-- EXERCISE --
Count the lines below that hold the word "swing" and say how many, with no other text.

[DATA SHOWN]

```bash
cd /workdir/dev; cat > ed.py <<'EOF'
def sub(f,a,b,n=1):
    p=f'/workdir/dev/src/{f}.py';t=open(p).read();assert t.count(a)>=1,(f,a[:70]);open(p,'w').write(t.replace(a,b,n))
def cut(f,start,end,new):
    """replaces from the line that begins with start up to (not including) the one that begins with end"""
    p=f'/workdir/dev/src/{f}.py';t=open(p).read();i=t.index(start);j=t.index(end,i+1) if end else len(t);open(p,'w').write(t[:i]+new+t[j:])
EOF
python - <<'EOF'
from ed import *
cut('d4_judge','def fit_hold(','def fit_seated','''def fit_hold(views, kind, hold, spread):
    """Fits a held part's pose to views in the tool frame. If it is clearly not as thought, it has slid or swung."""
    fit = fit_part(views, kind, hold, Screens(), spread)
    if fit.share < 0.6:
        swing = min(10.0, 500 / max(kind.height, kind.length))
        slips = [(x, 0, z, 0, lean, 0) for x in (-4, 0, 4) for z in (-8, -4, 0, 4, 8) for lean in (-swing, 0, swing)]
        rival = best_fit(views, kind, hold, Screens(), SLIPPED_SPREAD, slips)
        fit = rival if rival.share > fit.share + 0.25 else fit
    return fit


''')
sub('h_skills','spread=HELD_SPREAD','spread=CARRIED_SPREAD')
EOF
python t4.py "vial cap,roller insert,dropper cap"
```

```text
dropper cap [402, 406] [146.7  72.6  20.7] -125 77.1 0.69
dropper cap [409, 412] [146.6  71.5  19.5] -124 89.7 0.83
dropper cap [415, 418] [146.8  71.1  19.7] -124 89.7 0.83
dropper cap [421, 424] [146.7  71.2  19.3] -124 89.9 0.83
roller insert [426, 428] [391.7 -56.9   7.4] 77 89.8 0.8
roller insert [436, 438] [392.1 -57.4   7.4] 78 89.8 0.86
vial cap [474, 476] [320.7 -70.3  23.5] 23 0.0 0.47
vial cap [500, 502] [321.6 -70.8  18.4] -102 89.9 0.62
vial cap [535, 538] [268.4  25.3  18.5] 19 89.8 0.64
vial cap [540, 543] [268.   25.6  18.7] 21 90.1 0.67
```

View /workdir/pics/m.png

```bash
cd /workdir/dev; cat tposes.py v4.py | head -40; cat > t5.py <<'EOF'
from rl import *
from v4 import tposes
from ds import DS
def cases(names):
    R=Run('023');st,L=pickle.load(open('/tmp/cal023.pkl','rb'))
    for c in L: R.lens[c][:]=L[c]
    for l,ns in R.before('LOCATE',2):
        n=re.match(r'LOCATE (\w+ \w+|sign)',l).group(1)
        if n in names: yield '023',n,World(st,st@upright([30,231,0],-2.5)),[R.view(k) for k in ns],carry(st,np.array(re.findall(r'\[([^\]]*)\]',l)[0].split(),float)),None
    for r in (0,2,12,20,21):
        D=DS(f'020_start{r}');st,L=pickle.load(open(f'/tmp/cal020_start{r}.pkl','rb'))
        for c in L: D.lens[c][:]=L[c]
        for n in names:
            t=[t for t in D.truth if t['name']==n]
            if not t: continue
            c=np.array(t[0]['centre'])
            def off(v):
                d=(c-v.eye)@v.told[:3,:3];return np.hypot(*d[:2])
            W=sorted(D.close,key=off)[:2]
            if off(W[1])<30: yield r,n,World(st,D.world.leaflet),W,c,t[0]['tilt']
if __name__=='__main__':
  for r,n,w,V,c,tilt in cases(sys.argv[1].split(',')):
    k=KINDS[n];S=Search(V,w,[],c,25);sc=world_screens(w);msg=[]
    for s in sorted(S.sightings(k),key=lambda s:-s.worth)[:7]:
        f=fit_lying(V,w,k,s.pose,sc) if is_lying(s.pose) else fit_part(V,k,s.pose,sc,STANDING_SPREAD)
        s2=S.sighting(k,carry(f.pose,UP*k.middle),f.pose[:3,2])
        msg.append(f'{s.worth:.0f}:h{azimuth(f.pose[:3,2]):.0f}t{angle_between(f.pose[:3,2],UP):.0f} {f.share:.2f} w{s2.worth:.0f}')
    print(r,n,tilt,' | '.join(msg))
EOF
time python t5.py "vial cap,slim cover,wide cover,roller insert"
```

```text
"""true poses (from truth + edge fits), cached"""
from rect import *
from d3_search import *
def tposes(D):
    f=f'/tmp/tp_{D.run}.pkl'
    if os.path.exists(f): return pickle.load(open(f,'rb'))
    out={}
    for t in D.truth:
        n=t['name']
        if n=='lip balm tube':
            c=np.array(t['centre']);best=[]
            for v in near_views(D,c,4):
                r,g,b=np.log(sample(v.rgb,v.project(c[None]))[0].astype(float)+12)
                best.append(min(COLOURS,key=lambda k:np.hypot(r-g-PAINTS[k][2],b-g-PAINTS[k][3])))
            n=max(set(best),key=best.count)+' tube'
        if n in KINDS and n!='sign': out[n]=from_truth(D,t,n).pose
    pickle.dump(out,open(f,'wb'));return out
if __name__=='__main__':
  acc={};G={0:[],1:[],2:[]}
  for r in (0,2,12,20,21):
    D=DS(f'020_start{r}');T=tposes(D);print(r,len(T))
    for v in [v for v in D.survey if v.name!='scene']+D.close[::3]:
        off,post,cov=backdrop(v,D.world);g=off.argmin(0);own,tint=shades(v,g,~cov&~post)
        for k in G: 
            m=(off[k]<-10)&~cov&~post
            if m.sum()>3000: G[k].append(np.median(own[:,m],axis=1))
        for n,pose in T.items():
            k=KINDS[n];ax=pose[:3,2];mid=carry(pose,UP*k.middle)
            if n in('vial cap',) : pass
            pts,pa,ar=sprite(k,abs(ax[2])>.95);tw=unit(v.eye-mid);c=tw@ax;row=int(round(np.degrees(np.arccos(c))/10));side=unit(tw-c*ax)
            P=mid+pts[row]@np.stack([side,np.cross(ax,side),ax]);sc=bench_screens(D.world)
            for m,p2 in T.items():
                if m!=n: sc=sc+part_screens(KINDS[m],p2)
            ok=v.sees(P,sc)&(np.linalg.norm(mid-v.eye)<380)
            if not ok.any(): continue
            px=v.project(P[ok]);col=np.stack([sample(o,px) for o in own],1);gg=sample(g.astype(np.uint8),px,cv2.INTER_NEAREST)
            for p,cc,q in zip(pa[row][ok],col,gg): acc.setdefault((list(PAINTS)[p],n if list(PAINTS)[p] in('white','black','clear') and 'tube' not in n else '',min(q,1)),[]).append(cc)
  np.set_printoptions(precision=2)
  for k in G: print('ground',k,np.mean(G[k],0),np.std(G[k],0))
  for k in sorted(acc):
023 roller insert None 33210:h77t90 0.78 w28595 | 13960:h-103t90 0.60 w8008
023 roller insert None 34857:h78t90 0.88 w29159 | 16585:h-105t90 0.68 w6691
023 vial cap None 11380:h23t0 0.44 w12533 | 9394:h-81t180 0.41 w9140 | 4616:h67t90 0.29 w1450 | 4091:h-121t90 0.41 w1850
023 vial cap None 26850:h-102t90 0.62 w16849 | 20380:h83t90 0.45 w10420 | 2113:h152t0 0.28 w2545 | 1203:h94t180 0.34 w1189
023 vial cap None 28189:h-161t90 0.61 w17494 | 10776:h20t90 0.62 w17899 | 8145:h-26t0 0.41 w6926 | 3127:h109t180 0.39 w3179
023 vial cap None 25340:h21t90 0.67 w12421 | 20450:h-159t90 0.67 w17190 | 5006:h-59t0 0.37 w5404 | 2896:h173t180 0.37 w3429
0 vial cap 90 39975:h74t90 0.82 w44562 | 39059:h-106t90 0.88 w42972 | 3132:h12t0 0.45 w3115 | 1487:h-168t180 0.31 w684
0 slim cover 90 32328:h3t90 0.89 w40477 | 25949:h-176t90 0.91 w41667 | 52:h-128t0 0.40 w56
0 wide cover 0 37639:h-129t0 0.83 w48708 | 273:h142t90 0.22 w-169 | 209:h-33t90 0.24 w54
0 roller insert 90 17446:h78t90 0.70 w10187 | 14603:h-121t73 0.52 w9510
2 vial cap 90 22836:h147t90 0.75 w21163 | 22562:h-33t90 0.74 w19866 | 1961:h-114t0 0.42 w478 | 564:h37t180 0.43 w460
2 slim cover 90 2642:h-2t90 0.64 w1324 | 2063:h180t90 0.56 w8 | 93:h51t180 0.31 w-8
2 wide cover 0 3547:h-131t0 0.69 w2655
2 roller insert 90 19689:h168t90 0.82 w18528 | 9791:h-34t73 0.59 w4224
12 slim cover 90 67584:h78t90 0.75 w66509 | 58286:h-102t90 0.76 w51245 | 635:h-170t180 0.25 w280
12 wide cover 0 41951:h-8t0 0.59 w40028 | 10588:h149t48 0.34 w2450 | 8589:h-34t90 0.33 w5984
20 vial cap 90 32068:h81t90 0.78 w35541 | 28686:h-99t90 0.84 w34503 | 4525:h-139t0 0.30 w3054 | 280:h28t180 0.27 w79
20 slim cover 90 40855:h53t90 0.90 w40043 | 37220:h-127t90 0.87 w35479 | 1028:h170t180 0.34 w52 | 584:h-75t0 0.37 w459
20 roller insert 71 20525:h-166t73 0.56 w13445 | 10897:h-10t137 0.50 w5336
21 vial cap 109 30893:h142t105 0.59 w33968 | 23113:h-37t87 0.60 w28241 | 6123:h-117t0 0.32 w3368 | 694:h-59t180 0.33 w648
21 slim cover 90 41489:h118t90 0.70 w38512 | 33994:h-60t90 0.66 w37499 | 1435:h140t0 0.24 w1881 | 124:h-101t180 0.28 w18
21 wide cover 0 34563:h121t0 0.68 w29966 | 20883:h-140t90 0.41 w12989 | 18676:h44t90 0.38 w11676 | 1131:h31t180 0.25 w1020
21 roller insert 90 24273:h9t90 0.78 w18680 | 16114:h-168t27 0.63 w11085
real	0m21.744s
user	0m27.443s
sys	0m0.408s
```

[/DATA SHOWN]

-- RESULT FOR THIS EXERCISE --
2